Most Americans Agree with Senator Rand Paul (R-Kentucky) that citizen’s right to travel is being violated by the federal government every day. Searching of toddlers, infants and the elderly is a waste of resources and a concrete example of the federal government harassing American travellers. Sen. Paul questioned Administrator of the Transportation Security Administration (TSA) John Pistole in a Senate hearing of the Homeland Security and Government Affairs Committee. Pistole’s answers to Sen. Paul’s questions should be of concern to those who love freedom and want reasonable policies implemented by the federal government to thwart aviation terrorism.
Paul said to Pistole:
You’re missing the boat on terrorism because you’re doing these invasive searches on six-year old girls. Same week that this happened I got a call from another neighbor of mine in Bowling Green, a little boy had a broken foot and crutches. They didn’t want to go through all the screenings, so they took the crutches off and the cast and he wanted to hobble through on his broken foot. His dad was helping him. TSA said “back away, back away.” Then he had to go through the special search because he previously had a cast on, even though the cast went through the belt. When the dad comes close they say “back away, back away.” “If you don’t back away you won’t fly.” This kind of gets back to this whole idea of what are willing to do, what are we willing to give up as a country. In your interview with ABC News, you said “I see flying as a privilege.” There are those of us who see otherwise. The Supreme Court concluded in Saenz vs. Roe in 1999 says that although the word travel is not found in the text in the constitution, yet the constitutional right to travel from one state to another is firmly embedded in our jurisprudence. Justice Stewart went on to say in Shapiro vs. Thompson that the right to travel is so important that it is assertable against private interference as well as governmental action. A virtually unconditional constitutional right guaranteed by the Constitution to us all. This isn’t to say we don’t believe in safety procedures. But I think I feel less safe when you’re doing these invasive exams on a six-year old.
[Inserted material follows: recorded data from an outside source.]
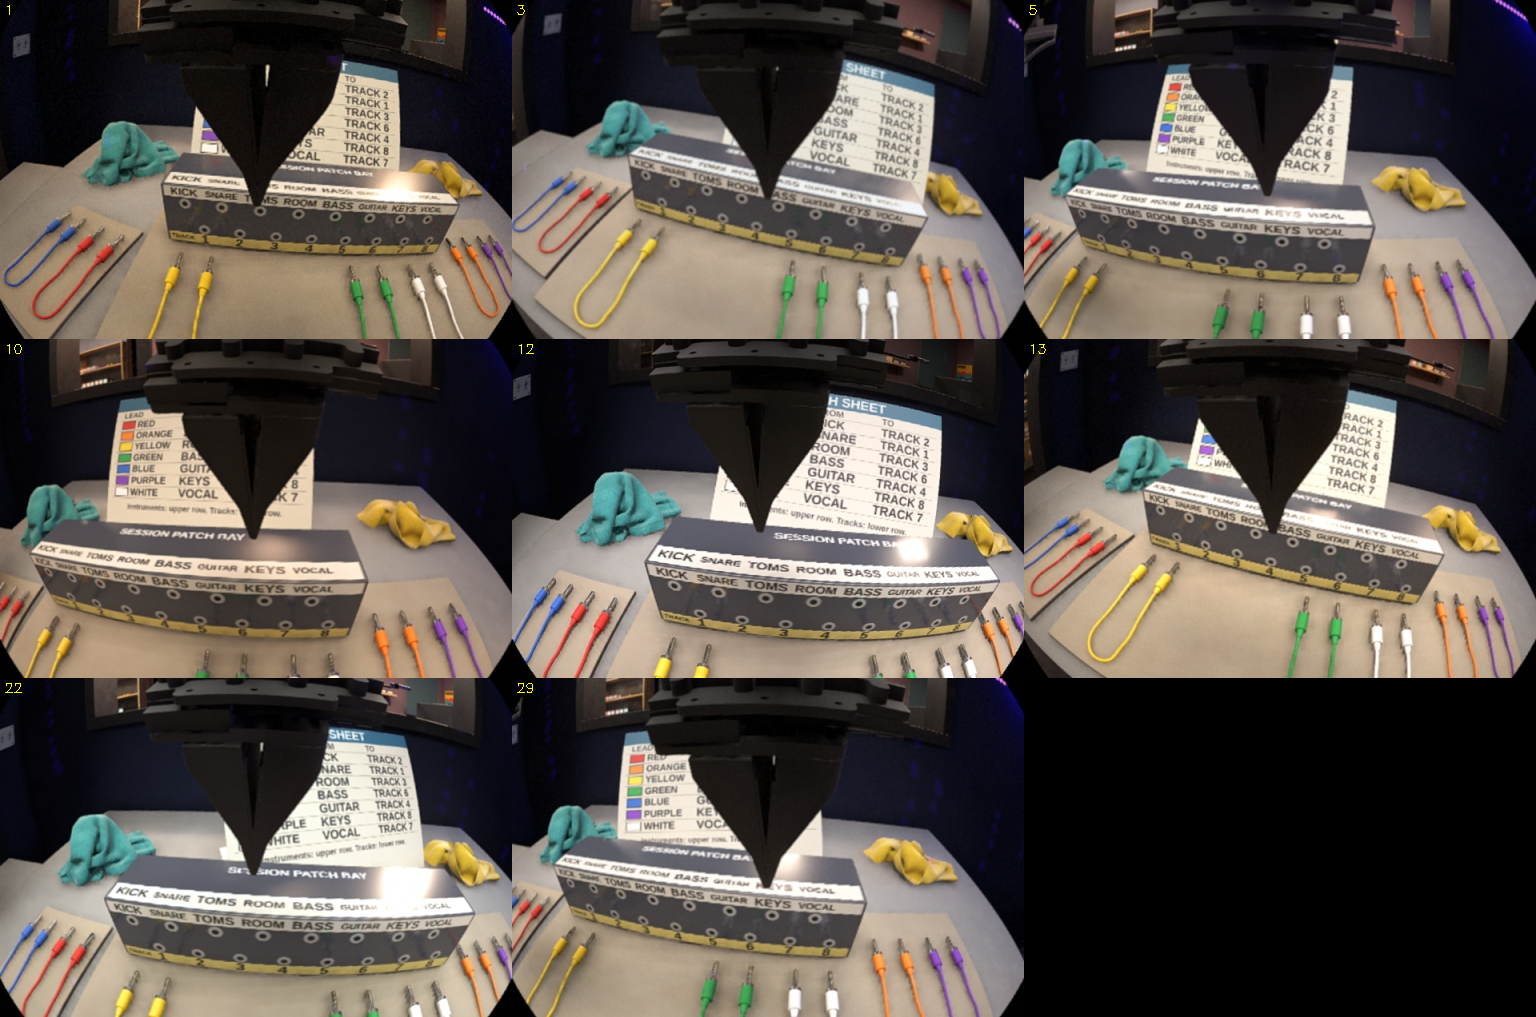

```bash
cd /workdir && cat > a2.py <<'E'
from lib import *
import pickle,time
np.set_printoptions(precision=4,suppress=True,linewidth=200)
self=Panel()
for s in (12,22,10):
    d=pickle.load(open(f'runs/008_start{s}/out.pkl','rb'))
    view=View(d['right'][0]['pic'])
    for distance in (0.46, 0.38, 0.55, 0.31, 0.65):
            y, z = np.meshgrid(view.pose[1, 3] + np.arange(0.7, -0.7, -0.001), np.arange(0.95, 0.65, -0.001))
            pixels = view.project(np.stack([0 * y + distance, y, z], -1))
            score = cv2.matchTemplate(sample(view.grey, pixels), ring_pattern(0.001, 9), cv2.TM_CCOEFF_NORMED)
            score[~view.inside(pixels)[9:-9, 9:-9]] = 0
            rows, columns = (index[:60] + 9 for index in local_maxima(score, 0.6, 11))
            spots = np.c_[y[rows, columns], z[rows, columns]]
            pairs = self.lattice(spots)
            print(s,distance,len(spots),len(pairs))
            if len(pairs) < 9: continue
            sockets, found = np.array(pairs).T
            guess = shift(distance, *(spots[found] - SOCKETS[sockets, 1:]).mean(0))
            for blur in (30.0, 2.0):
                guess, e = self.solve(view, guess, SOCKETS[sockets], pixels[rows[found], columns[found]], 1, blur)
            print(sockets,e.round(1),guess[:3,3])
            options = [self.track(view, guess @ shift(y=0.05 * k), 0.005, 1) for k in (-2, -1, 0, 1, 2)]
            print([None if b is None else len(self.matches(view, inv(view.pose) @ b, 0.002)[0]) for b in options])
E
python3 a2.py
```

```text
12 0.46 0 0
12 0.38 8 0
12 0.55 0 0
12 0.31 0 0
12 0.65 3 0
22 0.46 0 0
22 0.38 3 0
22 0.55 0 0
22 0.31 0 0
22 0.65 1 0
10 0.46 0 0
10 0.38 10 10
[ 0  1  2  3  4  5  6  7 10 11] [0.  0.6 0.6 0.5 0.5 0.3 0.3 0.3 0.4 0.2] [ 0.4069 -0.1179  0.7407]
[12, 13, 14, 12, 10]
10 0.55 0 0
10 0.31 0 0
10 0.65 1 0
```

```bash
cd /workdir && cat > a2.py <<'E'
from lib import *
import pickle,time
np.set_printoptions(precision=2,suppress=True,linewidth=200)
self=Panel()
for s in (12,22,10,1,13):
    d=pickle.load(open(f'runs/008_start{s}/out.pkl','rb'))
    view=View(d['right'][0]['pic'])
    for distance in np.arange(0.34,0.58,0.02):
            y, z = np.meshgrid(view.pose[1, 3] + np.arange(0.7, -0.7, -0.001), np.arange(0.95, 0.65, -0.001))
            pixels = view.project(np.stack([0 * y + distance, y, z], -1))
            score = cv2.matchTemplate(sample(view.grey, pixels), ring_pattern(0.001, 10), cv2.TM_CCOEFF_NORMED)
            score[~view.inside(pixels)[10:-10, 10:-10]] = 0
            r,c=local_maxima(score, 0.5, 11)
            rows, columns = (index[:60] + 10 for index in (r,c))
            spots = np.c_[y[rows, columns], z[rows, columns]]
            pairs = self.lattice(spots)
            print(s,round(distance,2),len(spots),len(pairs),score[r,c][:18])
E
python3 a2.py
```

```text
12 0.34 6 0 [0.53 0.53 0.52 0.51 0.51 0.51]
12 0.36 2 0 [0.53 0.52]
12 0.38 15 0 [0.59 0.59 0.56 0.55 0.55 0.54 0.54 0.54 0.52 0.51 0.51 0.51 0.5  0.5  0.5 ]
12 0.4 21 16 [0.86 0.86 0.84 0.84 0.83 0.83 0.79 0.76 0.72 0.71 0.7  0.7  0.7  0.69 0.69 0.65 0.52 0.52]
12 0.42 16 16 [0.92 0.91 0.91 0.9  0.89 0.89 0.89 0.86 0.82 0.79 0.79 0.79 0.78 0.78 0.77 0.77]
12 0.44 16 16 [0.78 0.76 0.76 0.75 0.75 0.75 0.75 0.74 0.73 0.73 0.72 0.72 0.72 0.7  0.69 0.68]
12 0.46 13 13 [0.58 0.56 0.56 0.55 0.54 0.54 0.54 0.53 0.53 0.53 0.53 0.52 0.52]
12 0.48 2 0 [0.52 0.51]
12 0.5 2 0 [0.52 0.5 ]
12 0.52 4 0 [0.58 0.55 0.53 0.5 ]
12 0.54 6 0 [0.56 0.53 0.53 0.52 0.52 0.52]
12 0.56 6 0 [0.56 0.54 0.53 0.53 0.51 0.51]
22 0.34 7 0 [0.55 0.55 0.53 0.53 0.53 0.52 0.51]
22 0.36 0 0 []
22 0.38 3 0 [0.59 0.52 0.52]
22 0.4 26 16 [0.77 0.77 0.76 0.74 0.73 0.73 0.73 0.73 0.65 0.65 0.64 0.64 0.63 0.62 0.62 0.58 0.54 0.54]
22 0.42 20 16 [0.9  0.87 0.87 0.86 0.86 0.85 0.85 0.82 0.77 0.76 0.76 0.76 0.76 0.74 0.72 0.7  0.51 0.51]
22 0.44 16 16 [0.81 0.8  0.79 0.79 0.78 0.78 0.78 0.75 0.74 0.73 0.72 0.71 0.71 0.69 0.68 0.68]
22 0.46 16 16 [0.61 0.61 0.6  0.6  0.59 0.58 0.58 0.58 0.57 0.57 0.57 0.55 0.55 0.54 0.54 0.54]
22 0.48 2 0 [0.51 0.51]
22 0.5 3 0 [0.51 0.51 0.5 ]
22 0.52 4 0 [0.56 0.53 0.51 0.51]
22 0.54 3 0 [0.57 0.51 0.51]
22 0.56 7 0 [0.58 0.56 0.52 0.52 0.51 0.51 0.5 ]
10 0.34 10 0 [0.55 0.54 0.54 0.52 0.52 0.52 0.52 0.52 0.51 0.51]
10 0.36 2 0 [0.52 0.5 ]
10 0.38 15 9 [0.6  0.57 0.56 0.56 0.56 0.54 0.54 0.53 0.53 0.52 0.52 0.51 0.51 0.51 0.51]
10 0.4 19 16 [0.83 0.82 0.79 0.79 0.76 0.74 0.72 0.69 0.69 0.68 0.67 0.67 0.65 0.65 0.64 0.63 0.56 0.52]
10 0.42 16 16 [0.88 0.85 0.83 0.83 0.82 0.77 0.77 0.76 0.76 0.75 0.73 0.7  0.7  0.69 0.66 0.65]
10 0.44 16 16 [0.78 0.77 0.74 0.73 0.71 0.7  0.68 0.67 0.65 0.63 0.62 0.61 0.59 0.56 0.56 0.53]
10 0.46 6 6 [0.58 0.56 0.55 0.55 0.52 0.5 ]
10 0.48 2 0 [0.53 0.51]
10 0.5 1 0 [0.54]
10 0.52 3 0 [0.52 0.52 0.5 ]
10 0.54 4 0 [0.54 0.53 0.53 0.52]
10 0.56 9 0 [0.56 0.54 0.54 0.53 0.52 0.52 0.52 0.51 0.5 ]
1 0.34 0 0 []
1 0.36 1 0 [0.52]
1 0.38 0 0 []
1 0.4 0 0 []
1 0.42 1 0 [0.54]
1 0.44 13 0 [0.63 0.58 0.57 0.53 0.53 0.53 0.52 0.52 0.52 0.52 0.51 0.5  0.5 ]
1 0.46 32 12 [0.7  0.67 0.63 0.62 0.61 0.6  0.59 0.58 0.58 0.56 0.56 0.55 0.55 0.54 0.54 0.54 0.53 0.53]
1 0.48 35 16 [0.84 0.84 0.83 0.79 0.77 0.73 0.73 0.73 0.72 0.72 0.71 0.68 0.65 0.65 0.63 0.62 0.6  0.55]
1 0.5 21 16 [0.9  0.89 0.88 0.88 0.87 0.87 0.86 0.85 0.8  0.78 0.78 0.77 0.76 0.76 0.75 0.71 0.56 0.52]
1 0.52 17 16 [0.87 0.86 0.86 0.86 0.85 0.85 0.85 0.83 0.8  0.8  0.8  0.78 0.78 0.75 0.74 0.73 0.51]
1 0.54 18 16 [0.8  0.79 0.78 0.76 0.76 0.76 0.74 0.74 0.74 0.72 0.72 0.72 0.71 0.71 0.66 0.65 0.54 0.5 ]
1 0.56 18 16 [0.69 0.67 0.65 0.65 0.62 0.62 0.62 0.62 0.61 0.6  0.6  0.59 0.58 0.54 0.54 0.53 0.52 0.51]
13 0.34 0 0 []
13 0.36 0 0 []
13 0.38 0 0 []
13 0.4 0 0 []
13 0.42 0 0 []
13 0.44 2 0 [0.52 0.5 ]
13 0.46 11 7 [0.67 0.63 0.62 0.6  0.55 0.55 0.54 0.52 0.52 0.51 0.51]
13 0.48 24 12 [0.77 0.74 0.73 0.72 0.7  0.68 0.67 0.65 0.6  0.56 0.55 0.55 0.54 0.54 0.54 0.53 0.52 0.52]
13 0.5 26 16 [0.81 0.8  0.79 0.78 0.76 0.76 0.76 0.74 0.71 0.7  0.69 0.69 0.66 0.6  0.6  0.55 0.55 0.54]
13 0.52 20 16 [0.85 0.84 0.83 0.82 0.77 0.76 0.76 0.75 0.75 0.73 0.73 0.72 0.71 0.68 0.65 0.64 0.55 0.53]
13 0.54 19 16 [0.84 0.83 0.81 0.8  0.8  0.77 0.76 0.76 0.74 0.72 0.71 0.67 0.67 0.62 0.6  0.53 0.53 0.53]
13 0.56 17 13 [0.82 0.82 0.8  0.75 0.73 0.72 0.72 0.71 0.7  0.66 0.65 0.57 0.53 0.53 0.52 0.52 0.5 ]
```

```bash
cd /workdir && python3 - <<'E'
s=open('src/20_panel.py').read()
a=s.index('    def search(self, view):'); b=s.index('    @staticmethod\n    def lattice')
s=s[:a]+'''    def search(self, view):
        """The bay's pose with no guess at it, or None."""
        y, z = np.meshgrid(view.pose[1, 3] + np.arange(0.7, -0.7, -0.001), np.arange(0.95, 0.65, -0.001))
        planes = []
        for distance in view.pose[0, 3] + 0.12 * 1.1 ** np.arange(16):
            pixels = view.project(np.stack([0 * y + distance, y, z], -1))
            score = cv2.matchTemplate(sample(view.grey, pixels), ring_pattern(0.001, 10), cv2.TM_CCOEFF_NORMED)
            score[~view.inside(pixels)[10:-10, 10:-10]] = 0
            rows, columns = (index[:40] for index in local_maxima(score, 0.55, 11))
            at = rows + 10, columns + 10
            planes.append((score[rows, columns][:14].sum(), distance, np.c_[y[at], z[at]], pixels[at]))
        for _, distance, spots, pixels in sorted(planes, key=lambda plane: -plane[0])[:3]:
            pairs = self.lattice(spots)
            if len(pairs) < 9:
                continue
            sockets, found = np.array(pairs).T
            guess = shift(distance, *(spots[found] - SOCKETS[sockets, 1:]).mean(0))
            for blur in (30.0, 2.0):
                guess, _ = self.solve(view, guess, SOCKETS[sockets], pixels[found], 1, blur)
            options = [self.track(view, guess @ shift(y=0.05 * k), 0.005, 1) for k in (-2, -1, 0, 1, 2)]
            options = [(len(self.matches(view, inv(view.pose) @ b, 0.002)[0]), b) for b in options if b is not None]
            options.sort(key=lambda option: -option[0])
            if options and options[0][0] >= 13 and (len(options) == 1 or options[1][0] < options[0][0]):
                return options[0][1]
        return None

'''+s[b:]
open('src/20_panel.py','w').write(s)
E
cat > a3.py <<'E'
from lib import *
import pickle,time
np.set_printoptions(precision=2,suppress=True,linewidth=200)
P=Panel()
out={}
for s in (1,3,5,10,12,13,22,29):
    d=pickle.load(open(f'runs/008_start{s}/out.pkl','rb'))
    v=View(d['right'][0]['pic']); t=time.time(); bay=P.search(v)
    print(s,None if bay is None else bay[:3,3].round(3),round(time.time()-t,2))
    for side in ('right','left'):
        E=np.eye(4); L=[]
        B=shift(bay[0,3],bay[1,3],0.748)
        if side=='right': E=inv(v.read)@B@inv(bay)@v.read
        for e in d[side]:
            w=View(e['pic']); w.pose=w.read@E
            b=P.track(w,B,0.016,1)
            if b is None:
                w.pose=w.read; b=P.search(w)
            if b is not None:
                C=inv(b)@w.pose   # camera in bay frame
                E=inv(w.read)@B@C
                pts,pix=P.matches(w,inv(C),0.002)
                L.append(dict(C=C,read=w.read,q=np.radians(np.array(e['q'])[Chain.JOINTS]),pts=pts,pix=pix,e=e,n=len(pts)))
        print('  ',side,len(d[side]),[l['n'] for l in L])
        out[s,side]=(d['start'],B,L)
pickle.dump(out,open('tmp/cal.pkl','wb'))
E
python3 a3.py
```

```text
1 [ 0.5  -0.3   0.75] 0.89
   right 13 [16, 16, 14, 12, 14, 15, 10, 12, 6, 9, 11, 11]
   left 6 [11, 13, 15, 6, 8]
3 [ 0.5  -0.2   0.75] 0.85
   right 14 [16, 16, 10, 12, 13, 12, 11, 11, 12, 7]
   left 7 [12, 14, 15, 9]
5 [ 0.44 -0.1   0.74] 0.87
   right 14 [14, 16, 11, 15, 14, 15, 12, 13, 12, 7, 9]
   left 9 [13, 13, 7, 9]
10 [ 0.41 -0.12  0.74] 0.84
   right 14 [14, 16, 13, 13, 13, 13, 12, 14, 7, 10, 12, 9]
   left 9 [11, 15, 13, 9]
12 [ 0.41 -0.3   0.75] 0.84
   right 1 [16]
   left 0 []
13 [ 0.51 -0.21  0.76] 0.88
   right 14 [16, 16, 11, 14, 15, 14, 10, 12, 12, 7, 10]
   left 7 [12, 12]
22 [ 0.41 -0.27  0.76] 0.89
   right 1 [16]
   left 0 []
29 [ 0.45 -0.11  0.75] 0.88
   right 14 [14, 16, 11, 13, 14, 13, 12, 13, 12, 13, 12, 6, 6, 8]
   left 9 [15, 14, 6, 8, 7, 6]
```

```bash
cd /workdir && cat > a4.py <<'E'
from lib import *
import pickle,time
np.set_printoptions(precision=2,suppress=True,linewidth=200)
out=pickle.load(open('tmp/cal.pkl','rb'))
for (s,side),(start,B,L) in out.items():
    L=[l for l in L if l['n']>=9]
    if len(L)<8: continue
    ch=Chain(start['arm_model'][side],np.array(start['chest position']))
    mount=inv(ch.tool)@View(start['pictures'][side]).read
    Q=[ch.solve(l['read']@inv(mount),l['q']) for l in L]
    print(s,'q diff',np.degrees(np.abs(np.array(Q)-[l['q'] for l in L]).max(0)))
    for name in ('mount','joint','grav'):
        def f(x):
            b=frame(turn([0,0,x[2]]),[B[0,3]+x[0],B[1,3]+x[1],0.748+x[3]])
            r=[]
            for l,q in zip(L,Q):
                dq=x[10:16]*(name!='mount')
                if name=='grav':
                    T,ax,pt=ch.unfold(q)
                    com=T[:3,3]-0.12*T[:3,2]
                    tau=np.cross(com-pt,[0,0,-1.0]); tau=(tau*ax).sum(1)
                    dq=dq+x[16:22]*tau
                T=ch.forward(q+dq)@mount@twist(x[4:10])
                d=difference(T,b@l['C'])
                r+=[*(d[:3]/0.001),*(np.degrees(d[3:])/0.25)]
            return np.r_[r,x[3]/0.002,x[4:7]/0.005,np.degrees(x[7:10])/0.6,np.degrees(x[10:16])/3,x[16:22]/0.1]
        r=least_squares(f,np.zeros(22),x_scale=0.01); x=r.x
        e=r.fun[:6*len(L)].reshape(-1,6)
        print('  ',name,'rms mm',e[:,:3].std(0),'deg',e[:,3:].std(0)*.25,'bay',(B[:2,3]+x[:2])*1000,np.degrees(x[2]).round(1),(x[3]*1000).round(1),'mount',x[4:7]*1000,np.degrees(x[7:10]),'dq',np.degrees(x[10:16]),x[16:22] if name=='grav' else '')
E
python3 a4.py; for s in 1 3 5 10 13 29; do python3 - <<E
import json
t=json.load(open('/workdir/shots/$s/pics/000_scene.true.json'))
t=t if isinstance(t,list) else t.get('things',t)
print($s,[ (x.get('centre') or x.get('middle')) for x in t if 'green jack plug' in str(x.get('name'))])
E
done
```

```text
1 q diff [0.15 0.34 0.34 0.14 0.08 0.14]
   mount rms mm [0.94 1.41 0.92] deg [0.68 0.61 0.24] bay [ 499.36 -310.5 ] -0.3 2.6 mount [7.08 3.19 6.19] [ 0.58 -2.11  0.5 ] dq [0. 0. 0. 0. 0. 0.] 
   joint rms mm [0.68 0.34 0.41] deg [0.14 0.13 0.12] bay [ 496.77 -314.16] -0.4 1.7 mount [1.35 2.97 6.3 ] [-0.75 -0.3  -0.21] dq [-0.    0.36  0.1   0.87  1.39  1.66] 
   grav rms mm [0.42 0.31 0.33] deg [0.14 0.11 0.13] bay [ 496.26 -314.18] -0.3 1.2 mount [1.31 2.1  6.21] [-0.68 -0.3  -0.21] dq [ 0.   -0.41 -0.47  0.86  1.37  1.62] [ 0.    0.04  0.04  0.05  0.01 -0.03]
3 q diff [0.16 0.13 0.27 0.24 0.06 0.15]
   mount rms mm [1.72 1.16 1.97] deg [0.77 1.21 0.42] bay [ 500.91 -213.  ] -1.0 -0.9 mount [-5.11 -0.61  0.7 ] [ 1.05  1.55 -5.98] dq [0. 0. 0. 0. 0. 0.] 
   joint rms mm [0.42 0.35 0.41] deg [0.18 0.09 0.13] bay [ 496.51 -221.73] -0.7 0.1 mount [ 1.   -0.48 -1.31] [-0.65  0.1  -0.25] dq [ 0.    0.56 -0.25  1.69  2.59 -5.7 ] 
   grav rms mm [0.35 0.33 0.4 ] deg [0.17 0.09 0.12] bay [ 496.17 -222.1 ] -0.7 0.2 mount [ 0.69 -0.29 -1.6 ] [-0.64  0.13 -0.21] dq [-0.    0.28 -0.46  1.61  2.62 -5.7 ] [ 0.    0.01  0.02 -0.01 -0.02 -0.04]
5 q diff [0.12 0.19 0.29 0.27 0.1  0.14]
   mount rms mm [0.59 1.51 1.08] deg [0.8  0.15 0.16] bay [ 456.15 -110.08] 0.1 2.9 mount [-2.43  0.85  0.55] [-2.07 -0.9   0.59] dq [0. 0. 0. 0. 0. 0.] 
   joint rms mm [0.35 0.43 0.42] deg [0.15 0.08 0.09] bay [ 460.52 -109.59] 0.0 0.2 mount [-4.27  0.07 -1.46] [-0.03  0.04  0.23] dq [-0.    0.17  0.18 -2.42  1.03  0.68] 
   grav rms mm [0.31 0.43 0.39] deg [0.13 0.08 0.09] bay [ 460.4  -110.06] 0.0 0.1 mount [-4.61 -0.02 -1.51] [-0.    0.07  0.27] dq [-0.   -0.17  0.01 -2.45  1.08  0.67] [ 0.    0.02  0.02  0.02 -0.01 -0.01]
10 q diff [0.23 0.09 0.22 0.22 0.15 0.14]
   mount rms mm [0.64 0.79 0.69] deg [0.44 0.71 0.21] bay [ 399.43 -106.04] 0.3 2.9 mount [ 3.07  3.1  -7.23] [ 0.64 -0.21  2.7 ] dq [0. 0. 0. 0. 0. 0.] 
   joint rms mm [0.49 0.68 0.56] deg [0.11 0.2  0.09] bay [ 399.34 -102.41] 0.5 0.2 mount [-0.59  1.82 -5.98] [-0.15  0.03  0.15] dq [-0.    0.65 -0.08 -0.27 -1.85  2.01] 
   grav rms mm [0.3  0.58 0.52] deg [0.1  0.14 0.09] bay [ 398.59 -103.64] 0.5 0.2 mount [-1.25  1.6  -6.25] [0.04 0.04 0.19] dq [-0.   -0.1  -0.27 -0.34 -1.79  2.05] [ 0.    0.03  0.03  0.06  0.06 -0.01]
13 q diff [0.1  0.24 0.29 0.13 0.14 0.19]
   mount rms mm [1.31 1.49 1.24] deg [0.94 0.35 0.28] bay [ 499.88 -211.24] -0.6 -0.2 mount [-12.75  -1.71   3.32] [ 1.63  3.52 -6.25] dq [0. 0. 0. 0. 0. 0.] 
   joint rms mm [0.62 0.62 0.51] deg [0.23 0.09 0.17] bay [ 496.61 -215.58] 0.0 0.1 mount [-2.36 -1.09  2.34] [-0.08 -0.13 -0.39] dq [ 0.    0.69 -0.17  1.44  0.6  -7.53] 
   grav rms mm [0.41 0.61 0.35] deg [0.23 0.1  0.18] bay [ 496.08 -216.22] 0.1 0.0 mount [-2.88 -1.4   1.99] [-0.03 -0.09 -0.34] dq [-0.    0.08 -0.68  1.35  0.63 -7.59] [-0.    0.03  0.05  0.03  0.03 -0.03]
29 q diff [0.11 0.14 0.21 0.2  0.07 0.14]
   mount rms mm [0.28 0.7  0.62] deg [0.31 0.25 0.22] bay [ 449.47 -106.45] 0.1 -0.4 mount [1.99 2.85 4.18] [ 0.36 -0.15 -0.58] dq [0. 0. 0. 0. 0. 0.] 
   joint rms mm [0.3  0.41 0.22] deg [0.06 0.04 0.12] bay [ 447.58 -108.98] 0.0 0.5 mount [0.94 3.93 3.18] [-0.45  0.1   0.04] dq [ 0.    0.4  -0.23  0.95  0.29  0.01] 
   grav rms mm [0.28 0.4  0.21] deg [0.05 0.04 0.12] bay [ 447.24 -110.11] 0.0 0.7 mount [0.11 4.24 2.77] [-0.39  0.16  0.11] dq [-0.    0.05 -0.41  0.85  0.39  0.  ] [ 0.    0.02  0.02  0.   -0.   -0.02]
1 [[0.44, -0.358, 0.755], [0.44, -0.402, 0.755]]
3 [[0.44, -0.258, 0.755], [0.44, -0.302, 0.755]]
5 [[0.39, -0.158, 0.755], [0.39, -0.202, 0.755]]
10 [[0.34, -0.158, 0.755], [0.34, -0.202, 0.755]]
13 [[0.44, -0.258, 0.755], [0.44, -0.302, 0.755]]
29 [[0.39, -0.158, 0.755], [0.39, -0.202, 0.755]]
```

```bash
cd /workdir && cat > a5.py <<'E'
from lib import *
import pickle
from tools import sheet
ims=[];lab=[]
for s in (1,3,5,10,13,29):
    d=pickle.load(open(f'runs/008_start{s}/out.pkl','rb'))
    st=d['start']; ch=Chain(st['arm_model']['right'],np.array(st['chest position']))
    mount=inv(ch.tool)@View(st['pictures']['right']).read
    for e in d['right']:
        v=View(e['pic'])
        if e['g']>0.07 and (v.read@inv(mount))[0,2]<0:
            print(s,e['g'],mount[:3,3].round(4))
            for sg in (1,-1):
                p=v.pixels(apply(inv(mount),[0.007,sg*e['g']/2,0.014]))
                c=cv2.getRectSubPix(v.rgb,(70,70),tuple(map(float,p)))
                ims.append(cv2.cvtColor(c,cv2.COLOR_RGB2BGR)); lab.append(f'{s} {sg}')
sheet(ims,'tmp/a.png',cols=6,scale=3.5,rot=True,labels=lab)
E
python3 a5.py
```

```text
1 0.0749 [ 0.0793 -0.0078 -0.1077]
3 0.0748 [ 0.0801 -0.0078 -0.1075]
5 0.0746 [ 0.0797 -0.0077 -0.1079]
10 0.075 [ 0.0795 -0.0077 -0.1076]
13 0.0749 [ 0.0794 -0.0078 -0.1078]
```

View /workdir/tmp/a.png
The stories of average Americans being harassed with unreasonable searches has expanded over the past few years and it does not seem as if the TSA is getting the message that they are wasting resources when they search people who clearly do not pose a threat to the flying public.
TSA Administrator Pistole defended the pat downs of six year old little girls and implied that this little girl could be a suicide bomber pursuant to “risk based security assessments.”
Sen. Paul argued that the TSA is acting “clueless” and in a politically correct manner in conducting screening.
It makes me think you’re clueless, if you think she’s going to attack our country and you’re not doing your research on the people who want to attack our country. It absolutely must involve a risk assessment of those who are traveling. And the fact that she’s being patted down and I don’t feel comfortable really with your response that we are no longer doing random pat-downs. I think you ought to get rid of the random pat-downs. The American public is unhappy with them, they’re unhappy with the invasiveness of them. The Internet is full of jokes about the invasiveness of the pat-down searches and we ought to just consider, is this what we’re willing to do. The other thing is while we’re doing that there are examples of where we’ve had let-downs. When Faisal Shahzad got on the plane, the alleged Times Square bomber, he was on a watch list. Everybody said, “it was the airline that let us down.” Well he had to go through TSA screening. There were 10 hours, we ought to be able to react. Is the TSA looking at flight manifests? Doing background research of people getting on and off the planes? Are we targeting or looking at those who might attack us?
The federal government needs to do a better job of finding the bad guys before they show up at the airport to fly a plane. They need to stop with the politically correct harassing screening that are enraging so many travellers.
TSA lost the idea of common sense? Most Americans would say “Yes.”